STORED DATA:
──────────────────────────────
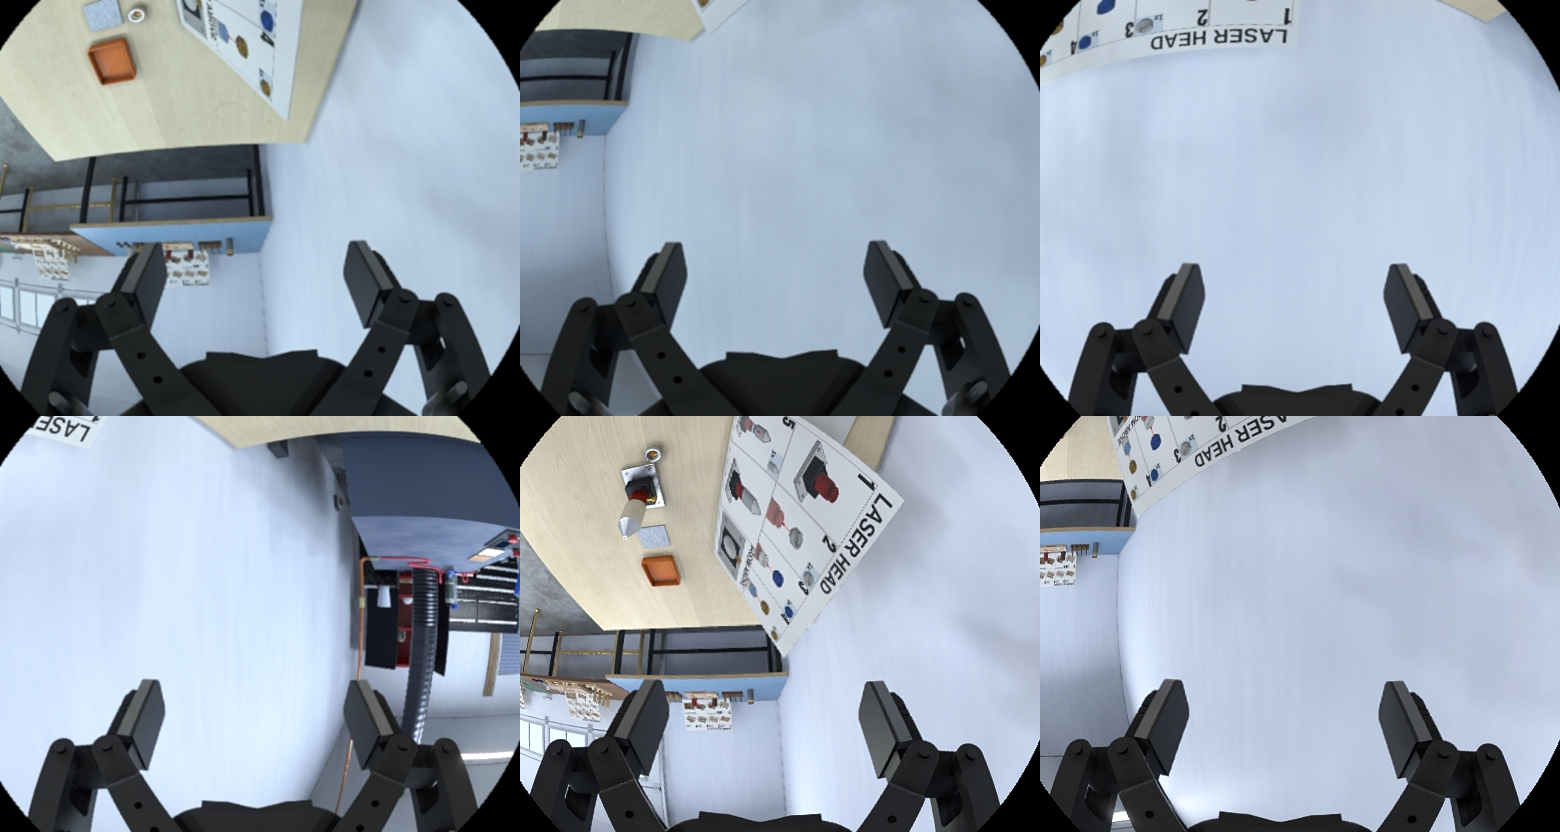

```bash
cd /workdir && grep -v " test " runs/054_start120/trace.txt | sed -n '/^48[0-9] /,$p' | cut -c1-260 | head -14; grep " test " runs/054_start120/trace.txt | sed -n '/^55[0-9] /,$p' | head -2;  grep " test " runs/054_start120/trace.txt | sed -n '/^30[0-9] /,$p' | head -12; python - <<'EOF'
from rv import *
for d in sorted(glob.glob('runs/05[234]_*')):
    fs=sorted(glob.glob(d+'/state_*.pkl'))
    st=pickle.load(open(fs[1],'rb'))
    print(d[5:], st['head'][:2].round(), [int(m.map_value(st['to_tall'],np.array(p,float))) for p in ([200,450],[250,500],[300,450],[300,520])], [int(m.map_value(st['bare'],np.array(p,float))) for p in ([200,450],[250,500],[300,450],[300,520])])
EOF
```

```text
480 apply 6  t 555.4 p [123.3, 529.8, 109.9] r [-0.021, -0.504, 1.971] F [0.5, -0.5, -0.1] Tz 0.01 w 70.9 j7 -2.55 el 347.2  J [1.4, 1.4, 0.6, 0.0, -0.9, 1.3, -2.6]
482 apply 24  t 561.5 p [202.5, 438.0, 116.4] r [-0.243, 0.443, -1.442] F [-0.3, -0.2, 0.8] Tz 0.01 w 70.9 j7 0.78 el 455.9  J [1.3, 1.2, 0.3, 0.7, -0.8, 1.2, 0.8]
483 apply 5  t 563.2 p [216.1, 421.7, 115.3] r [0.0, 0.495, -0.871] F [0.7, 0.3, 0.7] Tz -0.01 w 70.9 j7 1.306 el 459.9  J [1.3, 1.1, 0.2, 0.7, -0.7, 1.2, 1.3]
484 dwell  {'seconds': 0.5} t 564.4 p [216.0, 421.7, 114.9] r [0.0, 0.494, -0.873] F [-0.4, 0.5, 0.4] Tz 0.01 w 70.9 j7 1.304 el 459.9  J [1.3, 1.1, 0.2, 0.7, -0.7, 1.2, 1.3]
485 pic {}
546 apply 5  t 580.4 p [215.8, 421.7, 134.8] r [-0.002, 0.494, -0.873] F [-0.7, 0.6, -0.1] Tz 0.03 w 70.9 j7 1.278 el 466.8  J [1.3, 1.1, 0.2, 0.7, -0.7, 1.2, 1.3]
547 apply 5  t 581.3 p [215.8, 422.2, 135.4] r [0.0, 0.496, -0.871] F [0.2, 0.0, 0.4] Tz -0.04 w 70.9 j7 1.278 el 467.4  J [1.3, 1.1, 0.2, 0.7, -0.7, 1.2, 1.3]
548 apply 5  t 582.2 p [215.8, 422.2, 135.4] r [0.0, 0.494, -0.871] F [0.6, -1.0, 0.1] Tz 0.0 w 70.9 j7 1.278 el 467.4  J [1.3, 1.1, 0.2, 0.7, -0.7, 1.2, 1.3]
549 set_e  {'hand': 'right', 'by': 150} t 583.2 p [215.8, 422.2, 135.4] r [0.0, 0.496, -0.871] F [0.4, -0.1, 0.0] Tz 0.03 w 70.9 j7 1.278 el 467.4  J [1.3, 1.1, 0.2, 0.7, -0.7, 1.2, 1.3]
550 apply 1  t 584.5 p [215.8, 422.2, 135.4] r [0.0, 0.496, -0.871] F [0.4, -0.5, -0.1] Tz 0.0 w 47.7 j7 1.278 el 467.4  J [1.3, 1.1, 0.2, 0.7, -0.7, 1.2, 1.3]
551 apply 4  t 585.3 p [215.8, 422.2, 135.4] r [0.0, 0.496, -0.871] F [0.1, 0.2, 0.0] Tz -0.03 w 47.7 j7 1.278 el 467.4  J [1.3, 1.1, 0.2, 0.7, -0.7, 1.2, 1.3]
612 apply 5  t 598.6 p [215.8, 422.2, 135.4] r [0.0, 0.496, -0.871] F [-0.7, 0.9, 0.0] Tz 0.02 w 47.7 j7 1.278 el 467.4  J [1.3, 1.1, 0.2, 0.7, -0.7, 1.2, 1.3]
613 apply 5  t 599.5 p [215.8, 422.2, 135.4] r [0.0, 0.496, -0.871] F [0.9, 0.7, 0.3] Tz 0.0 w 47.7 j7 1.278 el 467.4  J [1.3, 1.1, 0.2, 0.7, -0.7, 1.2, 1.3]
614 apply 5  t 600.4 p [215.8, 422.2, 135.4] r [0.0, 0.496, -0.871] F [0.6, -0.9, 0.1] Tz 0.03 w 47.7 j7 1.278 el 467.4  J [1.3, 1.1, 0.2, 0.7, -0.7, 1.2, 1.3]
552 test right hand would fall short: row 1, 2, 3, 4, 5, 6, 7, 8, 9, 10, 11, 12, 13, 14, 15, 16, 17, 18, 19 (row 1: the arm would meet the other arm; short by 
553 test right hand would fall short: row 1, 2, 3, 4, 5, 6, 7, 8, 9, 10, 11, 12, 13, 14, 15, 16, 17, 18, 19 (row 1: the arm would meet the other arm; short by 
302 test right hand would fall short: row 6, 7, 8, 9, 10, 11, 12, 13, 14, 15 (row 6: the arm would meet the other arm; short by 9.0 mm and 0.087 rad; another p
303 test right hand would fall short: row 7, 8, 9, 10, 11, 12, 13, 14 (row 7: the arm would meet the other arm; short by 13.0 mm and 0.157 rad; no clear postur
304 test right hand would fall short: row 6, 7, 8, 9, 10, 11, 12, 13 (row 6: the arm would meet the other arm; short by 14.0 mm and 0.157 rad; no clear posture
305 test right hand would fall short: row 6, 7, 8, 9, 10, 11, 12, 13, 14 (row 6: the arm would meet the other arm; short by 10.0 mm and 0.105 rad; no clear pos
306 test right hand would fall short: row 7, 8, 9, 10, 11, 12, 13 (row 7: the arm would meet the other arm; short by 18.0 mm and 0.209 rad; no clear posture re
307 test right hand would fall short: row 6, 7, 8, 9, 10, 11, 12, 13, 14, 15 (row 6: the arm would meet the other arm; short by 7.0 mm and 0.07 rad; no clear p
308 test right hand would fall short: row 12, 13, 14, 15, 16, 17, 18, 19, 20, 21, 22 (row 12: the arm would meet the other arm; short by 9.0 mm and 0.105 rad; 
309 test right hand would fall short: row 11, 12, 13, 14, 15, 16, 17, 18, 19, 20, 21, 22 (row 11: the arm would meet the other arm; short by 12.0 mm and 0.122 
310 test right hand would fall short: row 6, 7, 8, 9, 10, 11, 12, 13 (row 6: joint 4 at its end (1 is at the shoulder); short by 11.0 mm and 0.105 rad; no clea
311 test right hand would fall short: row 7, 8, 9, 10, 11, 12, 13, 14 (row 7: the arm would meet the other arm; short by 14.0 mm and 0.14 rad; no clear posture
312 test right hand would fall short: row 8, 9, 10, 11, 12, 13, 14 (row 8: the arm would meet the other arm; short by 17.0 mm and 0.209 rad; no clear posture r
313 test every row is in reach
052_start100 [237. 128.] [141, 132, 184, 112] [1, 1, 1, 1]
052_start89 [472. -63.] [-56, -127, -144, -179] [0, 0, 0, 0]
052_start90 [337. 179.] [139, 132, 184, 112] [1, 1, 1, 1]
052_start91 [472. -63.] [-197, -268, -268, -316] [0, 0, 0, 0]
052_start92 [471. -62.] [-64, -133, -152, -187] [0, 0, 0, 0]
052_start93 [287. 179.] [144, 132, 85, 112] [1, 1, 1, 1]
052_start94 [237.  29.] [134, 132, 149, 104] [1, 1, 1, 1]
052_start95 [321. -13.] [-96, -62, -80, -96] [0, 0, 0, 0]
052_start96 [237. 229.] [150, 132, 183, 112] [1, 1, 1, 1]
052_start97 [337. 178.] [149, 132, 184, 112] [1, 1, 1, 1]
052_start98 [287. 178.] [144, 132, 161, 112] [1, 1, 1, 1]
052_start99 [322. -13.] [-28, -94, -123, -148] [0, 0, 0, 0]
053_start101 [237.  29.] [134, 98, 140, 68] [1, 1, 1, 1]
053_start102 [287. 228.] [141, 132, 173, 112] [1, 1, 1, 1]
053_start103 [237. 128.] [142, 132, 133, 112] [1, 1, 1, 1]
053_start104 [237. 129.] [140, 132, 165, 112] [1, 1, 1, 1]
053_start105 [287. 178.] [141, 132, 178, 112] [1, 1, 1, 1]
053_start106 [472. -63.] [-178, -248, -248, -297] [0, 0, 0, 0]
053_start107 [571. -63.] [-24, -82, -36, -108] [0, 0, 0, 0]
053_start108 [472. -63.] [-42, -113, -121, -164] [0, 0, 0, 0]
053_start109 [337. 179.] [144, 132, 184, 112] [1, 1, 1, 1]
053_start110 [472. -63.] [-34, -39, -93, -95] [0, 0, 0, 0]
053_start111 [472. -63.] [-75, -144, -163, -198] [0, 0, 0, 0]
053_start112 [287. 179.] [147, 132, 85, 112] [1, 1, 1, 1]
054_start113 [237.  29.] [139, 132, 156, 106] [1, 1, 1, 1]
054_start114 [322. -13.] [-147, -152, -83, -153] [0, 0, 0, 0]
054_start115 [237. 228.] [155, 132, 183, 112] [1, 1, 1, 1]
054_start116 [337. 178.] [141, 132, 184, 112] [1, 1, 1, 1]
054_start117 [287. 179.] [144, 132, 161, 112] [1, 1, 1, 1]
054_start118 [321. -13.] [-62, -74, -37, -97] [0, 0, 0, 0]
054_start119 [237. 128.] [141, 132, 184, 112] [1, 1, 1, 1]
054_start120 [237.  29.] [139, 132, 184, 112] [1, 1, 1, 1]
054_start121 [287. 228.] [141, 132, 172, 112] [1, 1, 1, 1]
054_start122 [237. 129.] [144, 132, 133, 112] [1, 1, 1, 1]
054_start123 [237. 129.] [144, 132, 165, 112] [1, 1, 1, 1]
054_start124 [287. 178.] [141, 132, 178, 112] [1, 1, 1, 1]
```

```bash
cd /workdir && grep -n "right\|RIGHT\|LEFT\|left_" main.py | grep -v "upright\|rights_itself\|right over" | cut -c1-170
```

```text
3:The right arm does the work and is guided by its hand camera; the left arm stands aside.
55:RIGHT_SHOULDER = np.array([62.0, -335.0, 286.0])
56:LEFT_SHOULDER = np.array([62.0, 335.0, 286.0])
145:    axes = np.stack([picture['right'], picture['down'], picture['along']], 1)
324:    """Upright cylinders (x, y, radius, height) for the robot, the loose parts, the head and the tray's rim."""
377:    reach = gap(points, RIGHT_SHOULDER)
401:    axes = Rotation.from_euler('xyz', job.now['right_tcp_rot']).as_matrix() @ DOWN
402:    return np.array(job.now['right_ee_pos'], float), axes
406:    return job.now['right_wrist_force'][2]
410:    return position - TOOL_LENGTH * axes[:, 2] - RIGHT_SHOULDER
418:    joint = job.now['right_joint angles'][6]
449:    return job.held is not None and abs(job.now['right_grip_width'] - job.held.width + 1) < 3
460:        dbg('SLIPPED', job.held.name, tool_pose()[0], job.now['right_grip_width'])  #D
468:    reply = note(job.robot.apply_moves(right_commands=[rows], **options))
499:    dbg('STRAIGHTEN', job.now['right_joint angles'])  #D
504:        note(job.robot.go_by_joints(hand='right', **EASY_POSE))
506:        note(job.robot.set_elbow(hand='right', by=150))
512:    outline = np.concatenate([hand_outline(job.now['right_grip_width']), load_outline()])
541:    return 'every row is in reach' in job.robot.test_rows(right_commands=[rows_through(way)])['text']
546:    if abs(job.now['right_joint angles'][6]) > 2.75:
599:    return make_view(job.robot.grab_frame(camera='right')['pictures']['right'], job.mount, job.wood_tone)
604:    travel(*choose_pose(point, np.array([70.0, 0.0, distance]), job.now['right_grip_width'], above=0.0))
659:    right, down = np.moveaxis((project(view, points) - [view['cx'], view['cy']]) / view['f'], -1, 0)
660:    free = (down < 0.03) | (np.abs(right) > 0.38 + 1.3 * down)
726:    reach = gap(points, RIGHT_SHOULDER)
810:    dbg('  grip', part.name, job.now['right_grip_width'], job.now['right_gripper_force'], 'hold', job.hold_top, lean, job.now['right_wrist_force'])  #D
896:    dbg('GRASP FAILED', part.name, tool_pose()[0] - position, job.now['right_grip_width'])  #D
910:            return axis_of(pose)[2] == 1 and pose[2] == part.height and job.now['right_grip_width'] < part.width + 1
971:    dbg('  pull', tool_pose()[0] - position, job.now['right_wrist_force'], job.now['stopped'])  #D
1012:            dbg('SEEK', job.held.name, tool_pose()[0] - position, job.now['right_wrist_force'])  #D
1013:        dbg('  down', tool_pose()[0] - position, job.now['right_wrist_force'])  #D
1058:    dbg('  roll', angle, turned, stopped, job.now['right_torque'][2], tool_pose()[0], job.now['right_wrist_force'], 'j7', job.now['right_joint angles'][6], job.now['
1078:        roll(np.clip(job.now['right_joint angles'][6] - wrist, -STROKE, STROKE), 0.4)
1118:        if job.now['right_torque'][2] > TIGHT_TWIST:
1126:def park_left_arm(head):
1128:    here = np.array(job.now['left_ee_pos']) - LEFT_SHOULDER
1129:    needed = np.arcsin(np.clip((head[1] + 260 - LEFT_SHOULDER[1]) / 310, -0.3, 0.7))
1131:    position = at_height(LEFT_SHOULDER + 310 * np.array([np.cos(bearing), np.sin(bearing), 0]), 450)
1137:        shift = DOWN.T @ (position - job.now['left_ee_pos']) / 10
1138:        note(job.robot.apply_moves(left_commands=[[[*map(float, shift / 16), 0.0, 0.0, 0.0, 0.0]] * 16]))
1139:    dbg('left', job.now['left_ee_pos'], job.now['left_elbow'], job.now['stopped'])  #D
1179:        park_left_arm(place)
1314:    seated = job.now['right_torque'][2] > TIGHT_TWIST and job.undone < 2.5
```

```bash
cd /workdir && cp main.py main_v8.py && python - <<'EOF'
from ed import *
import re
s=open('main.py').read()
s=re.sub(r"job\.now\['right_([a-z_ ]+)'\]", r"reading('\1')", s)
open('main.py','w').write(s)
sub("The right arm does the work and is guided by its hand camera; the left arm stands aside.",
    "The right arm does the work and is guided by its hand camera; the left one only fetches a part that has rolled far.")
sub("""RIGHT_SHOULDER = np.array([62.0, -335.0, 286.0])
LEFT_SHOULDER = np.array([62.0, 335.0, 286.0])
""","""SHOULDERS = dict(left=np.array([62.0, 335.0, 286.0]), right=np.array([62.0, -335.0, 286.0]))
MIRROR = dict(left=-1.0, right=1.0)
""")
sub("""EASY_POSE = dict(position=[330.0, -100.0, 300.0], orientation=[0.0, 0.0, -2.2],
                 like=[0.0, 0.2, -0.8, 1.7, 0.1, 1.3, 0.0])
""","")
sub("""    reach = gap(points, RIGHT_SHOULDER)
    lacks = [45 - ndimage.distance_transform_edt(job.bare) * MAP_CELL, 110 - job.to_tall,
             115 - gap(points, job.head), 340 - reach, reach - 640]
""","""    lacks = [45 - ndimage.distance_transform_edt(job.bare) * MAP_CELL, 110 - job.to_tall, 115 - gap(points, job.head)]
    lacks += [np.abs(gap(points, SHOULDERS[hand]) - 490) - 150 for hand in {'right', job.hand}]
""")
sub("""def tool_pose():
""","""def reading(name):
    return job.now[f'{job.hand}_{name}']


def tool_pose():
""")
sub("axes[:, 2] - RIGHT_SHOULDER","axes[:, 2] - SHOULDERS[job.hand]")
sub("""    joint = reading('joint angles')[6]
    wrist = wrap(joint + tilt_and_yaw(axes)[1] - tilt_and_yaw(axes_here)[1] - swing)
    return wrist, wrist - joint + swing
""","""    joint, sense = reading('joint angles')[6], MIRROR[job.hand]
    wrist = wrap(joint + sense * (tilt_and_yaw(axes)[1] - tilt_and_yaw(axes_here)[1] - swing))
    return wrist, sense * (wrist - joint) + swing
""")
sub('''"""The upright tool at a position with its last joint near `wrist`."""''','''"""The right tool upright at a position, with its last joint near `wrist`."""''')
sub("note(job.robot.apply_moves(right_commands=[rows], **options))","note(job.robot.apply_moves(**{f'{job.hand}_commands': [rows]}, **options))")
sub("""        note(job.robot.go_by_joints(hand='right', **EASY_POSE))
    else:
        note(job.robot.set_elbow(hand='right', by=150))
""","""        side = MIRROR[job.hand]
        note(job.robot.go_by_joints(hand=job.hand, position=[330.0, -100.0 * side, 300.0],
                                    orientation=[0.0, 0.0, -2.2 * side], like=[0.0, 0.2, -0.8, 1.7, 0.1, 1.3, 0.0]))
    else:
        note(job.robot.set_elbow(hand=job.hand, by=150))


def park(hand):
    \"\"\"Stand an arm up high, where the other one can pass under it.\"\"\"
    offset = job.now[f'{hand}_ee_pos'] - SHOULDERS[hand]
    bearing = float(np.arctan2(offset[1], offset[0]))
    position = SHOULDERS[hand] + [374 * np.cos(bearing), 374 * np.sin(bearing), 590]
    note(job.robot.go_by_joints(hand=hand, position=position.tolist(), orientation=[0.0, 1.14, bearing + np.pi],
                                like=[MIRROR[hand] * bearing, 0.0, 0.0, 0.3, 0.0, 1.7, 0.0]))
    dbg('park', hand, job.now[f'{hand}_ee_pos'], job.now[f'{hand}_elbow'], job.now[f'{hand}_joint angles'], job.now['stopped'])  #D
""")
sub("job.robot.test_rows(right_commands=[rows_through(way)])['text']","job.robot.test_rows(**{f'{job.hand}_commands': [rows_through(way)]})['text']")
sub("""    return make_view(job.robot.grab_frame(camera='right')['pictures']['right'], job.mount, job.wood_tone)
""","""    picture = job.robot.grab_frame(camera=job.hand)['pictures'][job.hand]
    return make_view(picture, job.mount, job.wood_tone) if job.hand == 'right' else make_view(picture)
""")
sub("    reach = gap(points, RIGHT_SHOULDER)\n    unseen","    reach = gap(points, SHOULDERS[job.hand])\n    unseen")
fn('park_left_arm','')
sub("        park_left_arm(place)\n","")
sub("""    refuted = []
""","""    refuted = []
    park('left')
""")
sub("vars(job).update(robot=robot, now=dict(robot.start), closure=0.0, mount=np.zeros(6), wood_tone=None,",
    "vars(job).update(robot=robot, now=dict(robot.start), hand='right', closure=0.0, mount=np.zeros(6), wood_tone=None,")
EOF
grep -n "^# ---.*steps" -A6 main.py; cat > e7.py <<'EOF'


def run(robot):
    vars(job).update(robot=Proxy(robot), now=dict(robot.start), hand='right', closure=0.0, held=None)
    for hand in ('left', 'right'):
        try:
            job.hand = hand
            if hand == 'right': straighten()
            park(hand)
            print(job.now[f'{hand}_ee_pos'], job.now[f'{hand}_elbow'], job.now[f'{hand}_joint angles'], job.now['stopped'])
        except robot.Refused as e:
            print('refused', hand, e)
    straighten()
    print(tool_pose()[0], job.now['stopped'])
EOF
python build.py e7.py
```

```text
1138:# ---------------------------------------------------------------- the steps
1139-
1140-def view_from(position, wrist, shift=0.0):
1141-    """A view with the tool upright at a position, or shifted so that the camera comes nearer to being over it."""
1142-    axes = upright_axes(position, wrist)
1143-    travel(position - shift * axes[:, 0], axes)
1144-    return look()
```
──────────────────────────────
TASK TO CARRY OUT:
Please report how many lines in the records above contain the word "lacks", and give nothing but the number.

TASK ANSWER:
3